Даже когда режим в Плачуве прекратил свое существование, когда исчезли Шернер и Чурда, когда Главное хозяйственно-административное управление СС, погрузившись на машины, куда-то исчезло, Титч не стал проявлять и печатать снимки - и для этого были основания. В списках ОДЕССы, послевоенного тайного образования бывших эсэсовцев он числился как предатель. Люди, работавшие у Мадритча, при его содействии получили в общей сложности больше тридцати тысяч буханок хлеба много цыплят, несколько килограммов масла, и израильское правительство высоко оценило его гуманное отношение, о чем появились сообщения в прессе.

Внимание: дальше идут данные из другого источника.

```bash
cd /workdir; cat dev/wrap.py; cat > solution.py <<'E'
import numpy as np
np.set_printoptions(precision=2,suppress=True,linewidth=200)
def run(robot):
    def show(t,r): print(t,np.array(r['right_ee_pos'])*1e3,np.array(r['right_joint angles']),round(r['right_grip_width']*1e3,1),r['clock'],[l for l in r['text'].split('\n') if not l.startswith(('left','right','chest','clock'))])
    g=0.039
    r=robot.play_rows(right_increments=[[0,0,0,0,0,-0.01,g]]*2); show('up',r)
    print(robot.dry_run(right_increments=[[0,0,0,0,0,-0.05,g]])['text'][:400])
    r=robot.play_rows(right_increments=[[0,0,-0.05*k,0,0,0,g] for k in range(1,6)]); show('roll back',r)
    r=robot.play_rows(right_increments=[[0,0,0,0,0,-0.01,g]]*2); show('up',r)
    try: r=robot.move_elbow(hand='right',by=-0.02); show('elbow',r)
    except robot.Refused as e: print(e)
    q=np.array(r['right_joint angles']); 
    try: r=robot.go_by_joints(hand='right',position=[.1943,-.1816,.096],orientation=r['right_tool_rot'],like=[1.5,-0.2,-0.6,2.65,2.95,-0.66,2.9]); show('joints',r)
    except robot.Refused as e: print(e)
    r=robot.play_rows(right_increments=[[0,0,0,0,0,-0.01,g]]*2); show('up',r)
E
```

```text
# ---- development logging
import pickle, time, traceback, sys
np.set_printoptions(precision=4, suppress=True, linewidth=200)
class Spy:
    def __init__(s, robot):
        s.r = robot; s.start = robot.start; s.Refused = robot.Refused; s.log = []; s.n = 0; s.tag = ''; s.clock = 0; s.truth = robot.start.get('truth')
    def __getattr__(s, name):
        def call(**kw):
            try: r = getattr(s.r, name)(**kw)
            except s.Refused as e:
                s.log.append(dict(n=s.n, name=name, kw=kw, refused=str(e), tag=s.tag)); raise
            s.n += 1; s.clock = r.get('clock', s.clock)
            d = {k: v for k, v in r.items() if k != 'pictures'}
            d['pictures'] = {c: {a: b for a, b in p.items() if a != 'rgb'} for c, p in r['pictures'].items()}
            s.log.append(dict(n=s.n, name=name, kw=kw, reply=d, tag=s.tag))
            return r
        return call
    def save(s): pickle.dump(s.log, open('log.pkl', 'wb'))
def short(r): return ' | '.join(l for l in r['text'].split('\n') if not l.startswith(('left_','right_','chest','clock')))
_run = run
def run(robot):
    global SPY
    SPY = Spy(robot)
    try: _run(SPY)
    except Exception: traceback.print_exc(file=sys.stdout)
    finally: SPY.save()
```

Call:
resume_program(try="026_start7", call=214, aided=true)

После них кое-кто высказывал угрозы в его адрес и шипел ему вслед, когда он проходил по улицам Вены: «Обожатель евреев!» Так что пленкам из Плачува пришлось около двадцати лет лежать в земле небольшого парка в предместье Вены и на высыхающей в темноте эмульсии были запечатлены образы Майолы, любовницы Амона, его собак-убийц и безымянных рабов. И для выживших в Плачуве стало триумфом, когда в ноябре 1963 года один из спасенных Шиндлером (Леопольд Пфефферберг) втайне купил ящик и его содержимое за 500 долларов у Раймонда Титча, в то время уже был неизлечимо больного сердечной слабостью. Но даже и сейчас Раймонд Титч не хотел, чтобы снимки появились на свет до его кончины. Безымянные тени ОДЕССы пугали его больше, чем имена Амона Гета, Шернера, больше, чем Аушвиц и дни в Плачуве.